About the only (but real!) challenge about this integration was to also facilitate "restartability", which is one of the key benefits of such DBA tool:

• Restartability means that when this DBA tool is doing its thing (via sometimes long running jobs, as per the nature of the work to be completed), unexpected things may happen (deadlocks, time abends, etc).

• If any of those things happen, and you don't want to restart from your backup (before you started), then the DBA tool expects you to restart from the (check-)point from which things started to go wrong (and from where you want everything to be re-executed).

• Better still (or should I say "even worse"?), if a newbee to the DBA tool doesn't real know how to restart from such checkpoint, and simply tries again (from the beginning), then the DBA tool will simply fail with some kind of user error. And this with an indication with something like "Until you tell me how you want me to proceed after my last point of failure, I refuse to do anything (to not make things even worse)".

• In the end, the real clue to implement this restartability in the SCM tool being used, required the SCM tool to be tuned also. Actually to allow it to be used for restarting failed SCM procedures (typically related to deliveries to target test/prod environments) ... instead of just submitting the failed SCM procedure all over again (which is how typically those SCM tools recover from such situations).

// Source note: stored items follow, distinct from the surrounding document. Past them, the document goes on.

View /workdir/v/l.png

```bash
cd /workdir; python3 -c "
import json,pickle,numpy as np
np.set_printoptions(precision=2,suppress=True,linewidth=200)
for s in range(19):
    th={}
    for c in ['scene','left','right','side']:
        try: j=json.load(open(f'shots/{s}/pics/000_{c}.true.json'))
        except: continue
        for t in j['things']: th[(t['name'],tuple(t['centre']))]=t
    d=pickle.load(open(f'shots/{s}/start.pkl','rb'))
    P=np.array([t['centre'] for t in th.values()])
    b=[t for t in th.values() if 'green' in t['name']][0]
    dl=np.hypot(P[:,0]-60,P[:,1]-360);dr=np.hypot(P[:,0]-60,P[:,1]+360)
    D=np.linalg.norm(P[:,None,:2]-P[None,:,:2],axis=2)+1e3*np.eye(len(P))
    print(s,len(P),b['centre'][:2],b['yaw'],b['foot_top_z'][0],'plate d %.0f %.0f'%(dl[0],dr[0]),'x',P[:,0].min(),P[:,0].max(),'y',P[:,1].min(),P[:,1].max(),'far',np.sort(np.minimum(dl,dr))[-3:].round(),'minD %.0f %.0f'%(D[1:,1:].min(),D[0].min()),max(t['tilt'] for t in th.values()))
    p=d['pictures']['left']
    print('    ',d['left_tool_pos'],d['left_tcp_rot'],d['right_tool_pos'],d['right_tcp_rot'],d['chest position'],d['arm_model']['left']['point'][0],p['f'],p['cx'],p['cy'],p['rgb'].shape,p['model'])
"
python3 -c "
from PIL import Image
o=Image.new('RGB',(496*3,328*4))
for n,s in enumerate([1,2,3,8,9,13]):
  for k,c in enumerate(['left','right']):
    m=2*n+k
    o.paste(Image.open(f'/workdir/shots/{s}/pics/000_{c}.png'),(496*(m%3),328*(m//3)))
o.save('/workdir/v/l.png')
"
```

Bonus: after the SCM integration of the BMC alternative got completed, the customer decided to change their DBA tool to the IBM alternative. And even though both alternatives don't really look the same, the impact of it to the SCM integration was rather minimal: simply a matter of replacing (in some reusable SCM customization) some calls to the BMC alternative by the equivalent calls to the IBM alternative ... which (using DevOps terminology) got implemented by feature-flags / feature-toggles.